Instead of declining further, EUR is more is likely to trade in a 1.0275/1.0355 range. In the longer run, EUR has to break clearly below 1.0255 before further losses can be expected, UOB Group’s FX analysts Quek Ser Leang and Lee Sue Ann note.
24-HOUR VIEW: “After EUR rose to 1.0434 two days ago and then pulled back sharply, we noted yesterday that ‘there has been a slight increase in downward momentum.’ We expected EUR to ‘edge lower and test 1.0320,’ but we were of the view that ‘the major support at 1.0300 is unlikely to come under threat.’ While our view of a lower EUR was correct, the price action did not turn out as we expected, as EUR plummeted to a low of 1.0273. It then recovered quickly to close lower by 0.20% at 1.0318. The brief decline did not result in a significant increase in downward momentum. Instead of declining further today, EUR is more likely to trade in a 1.0275/1.0355 range.”

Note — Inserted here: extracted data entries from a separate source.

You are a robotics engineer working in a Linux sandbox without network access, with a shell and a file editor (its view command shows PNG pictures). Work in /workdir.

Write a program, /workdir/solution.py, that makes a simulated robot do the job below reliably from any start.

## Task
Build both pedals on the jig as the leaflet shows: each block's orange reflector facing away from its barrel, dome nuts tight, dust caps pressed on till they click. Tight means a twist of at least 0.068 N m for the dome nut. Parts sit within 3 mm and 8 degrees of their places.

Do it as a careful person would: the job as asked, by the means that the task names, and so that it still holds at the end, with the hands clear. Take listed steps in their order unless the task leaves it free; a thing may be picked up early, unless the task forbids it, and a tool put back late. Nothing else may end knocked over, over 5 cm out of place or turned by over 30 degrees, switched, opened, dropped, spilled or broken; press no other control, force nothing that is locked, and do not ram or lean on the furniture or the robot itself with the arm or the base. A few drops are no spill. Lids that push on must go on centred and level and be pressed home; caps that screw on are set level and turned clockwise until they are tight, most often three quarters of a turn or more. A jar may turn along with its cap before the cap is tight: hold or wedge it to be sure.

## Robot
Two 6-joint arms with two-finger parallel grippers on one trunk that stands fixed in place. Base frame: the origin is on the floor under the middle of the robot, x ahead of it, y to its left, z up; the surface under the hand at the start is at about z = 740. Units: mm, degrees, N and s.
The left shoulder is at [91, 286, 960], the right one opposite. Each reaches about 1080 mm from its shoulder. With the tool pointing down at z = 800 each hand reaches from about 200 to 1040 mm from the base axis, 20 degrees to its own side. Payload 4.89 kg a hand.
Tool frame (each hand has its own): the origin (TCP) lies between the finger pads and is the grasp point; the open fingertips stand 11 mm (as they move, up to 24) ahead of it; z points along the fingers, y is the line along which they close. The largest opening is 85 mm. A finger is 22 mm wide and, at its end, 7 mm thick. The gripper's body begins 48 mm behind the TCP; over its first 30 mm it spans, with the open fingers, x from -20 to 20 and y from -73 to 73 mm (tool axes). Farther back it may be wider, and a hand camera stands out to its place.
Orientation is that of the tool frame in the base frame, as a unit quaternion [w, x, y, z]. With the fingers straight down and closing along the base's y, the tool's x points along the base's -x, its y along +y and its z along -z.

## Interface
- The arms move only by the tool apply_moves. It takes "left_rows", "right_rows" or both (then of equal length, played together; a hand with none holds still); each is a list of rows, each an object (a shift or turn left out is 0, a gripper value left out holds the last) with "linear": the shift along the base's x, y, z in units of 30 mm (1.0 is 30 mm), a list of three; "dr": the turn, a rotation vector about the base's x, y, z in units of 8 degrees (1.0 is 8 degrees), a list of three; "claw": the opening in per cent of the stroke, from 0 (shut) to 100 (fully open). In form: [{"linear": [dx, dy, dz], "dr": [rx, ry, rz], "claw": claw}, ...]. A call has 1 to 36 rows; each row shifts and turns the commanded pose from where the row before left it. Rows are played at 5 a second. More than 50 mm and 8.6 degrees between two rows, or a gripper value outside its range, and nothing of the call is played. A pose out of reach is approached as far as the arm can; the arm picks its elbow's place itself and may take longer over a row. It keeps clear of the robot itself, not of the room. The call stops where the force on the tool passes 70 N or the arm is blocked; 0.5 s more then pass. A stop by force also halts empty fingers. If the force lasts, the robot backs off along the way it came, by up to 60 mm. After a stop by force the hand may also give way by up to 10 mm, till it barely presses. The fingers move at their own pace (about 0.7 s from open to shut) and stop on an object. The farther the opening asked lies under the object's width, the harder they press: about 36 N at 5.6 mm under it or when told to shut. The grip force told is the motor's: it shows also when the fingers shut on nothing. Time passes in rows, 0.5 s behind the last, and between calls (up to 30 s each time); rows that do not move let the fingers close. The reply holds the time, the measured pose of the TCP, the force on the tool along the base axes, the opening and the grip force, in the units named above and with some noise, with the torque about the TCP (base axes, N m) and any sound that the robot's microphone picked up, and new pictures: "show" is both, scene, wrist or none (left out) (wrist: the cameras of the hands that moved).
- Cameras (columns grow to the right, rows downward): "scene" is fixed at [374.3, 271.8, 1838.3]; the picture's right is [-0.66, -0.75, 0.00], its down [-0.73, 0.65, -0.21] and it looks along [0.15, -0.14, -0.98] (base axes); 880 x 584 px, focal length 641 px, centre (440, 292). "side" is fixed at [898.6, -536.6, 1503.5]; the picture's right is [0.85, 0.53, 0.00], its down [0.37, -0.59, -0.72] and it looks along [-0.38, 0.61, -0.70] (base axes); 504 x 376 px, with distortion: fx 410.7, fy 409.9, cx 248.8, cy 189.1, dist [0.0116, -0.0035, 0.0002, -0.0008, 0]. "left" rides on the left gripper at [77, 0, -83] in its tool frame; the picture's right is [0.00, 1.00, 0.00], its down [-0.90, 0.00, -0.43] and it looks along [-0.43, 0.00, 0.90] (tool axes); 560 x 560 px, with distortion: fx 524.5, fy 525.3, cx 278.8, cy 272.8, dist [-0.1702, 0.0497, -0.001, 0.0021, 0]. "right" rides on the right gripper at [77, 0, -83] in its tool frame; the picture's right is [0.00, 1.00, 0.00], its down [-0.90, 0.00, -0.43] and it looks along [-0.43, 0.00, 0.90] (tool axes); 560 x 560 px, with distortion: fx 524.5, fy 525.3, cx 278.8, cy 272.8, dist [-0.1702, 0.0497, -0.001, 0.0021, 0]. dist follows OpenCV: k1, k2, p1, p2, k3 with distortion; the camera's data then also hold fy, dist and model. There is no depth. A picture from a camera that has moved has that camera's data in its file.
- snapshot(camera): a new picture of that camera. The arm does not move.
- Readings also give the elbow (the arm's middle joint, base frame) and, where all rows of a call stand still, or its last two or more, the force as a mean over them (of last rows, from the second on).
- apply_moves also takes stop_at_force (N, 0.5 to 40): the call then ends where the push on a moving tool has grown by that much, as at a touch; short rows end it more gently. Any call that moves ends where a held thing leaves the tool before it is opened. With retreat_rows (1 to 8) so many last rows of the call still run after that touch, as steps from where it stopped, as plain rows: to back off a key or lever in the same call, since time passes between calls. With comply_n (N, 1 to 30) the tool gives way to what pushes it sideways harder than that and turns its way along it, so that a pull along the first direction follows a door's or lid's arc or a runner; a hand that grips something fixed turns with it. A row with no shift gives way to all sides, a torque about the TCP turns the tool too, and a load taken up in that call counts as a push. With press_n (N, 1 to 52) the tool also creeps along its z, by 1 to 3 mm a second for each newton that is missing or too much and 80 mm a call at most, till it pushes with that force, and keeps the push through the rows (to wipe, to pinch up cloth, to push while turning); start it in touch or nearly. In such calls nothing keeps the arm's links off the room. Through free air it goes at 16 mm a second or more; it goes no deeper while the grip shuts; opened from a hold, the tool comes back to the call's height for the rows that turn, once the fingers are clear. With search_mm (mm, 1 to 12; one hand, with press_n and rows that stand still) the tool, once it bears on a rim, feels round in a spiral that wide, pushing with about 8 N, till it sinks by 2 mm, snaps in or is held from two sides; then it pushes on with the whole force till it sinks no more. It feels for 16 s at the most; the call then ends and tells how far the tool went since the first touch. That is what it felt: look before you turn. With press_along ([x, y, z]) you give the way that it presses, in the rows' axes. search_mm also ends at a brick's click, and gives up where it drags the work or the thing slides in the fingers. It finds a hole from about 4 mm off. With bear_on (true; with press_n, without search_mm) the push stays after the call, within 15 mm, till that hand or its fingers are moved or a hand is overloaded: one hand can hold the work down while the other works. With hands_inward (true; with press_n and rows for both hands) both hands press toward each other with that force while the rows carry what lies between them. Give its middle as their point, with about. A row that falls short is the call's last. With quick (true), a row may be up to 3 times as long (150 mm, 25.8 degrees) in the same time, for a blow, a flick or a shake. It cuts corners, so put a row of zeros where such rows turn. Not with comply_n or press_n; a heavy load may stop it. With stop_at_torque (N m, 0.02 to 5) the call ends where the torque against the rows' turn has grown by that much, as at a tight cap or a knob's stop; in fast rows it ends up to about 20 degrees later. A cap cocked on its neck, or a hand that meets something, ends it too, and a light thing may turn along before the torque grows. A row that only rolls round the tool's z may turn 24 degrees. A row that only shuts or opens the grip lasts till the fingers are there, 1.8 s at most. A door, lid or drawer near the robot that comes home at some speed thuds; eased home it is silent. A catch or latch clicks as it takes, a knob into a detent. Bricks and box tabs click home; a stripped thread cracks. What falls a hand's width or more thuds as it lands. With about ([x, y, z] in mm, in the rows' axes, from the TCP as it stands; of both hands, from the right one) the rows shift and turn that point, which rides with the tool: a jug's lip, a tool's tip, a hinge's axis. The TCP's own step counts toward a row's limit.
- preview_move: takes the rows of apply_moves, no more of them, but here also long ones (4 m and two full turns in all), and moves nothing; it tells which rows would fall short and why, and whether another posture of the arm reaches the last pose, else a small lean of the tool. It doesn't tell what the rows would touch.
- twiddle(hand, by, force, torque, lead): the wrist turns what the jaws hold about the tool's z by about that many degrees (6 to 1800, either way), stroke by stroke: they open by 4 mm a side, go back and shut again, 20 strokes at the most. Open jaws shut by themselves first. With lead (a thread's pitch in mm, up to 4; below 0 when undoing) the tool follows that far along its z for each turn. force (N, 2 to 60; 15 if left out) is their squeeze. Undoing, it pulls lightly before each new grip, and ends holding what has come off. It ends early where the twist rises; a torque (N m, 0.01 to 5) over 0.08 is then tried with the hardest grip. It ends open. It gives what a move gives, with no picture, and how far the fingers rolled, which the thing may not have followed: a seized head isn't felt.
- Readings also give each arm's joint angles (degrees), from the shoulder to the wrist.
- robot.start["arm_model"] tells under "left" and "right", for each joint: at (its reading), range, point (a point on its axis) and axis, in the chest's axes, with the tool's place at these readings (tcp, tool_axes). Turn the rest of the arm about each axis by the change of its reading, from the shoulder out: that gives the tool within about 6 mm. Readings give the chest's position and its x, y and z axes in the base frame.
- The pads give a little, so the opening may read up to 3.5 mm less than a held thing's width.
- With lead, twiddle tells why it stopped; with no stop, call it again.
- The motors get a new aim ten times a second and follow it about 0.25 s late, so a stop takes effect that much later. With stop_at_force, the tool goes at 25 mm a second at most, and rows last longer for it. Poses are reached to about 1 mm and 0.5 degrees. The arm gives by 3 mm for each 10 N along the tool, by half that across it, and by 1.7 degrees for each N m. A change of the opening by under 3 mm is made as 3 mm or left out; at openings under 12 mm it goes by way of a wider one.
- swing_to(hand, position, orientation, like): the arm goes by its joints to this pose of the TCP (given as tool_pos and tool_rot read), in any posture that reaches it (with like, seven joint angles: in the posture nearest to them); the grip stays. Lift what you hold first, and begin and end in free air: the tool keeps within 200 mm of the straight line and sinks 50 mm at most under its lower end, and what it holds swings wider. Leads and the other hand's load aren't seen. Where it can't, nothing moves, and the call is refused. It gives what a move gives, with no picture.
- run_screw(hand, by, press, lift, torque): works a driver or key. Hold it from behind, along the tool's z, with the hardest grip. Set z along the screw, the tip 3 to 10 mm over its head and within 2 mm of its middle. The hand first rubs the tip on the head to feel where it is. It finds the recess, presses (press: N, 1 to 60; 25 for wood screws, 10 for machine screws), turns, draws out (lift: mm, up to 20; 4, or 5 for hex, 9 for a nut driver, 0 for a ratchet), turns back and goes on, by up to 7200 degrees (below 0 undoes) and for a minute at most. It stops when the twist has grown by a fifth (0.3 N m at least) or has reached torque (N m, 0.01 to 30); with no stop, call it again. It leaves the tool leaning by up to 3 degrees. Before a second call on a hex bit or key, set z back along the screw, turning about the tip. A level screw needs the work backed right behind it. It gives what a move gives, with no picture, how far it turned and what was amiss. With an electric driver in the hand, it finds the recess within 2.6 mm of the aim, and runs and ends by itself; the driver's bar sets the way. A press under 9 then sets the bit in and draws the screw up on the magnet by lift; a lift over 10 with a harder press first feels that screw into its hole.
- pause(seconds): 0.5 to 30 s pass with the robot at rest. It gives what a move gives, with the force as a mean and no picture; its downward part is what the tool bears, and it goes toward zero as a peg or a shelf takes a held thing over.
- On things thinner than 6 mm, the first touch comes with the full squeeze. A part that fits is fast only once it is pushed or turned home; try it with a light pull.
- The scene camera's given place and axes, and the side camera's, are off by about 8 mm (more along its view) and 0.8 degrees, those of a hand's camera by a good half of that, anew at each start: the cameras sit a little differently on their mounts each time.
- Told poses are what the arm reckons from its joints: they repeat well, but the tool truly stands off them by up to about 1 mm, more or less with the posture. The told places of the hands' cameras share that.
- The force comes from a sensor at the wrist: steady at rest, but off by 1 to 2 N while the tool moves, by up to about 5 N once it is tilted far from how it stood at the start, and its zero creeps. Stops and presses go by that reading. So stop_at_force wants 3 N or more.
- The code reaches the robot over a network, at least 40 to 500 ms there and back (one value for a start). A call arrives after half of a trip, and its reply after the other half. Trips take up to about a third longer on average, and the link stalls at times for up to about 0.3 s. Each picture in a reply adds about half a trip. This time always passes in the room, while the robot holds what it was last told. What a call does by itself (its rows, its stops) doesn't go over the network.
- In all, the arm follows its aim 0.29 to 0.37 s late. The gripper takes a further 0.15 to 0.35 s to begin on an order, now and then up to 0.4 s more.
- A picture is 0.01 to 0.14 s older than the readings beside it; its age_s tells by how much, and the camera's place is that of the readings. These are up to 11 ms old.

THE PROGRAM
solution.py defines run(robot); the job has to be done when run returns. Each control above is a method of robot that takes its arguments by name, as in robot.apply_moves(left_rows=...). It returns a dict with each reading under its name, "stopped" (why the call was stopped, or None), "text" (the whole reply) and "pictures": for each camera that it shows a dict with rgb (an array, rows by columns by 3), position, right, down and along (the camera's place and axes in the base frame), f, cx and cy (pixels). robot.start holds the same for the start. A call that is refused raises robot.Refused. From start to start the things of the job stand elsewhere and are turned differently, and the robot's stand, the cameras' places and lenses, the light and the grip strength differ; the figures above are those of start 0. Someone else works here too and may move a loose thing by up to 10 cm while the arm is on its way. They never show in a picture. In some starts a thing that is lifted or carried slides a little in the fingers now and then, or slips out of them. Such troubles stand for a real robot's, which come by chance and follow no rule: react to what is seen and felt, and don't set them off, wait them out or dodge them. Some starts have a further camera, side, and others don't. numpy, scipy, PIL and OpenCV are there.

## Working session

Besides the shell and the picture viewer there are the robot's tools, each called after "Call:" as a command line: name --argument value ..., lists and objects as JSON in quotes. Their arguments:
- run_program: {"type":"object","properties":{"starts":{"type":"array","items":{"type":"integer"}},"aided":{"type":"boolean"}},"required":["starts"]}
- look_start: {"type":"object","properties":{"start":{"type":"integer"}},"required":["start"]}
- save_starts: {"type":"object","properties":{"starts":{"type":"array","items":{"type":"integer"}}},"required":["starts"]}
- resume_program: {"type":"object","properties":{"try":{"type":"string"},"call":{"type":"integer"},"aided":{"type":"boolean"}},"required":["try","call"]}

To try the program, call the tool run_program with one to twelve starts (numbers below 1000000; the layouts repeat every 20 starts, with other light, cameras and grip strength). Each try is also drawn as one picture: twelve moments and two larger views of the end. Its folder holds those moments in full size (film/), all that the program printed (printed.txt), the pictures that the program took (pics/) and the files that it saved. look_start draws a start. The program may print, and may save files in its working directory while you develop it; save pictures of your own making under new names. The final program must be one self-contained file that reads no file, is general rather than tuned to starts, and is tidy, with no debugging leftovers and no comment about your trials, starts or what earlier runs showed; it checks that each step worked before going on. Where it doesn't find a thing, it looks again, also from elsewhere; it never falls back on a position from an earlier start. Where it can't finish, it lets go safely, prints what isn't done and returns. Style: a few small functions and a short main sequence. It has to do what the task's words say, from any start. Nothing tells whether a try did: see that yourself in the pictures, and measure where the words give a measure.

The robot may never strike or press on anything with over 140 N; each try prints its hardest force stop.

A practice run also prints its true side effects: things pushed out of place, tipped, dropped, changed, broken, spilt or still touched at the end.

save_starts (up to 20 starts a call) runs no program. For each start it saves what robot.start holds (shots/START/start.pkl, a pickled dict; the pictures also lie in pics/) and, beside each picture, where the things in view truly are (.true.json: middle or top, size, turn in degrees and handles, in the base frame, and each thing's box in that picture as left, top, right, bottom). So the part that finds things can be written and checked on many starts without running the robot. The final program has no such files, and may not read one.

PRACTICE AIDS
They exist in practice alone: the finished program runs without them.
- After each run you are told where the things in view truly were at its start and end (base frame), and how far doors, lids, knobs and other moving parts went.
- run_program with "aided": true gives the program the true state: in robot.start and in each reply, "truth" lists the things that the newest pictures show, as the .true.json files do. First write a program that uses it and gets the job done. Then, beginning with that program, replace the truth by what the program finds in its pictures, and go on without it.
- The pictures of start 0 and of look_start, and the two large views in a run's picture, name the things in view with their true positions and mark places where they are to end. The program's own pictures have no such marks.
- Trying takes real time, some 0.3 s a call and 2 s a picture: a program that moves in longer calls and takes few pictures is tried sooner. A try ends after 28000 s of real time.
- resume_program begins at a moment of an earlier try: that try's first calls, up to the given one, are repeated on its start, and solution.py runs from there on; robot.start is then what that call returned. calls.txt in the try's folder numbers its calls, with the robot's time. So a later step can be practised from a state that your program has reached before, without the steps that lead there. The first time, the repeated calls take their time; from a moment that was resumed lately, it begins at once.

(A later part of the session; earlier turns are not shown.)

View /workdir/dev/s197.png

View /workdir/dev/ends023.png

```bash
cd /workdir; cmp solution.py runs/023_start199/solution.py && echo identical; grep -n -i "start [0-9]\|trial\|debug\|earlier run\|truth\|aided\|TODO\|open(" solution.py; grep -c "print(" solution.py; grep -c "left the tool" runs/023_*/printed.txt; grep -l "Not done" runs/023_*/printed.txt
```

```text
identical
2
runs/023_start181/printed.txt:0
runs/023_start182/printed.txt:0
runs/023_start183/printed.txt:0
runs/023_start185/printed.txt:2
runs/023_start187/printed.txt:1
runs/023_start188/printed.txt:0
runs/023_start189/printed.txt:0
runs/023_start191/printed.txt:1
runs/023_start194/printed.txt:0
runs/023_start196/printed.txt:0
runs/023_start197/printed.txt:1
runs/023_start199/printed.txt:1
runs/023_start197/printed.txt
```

1-3 WEEKS VIEW: “On Tuesday (07 Jan, spot at 1.0380), we indicated that ‘the near-term bias is tilted to the upside, even though any advance is likely part of a higher trading range of 1.0300/1.0465.’ We were also of the view that EUR ‘is unlikely to break clearly above 1.0465.’ Yesterday, EUR broke briefly below 1.0300 before rebounding. Downward momentum is beginning to build, albeit tentatively. From here, EUR has to break clearly below 1.0255 before further losses can be expected. The likelihood of EUR breaking clearly below will increase in the next few days, provided that the ‘strong resistance’ level, currently at 1.0400, is not breached.”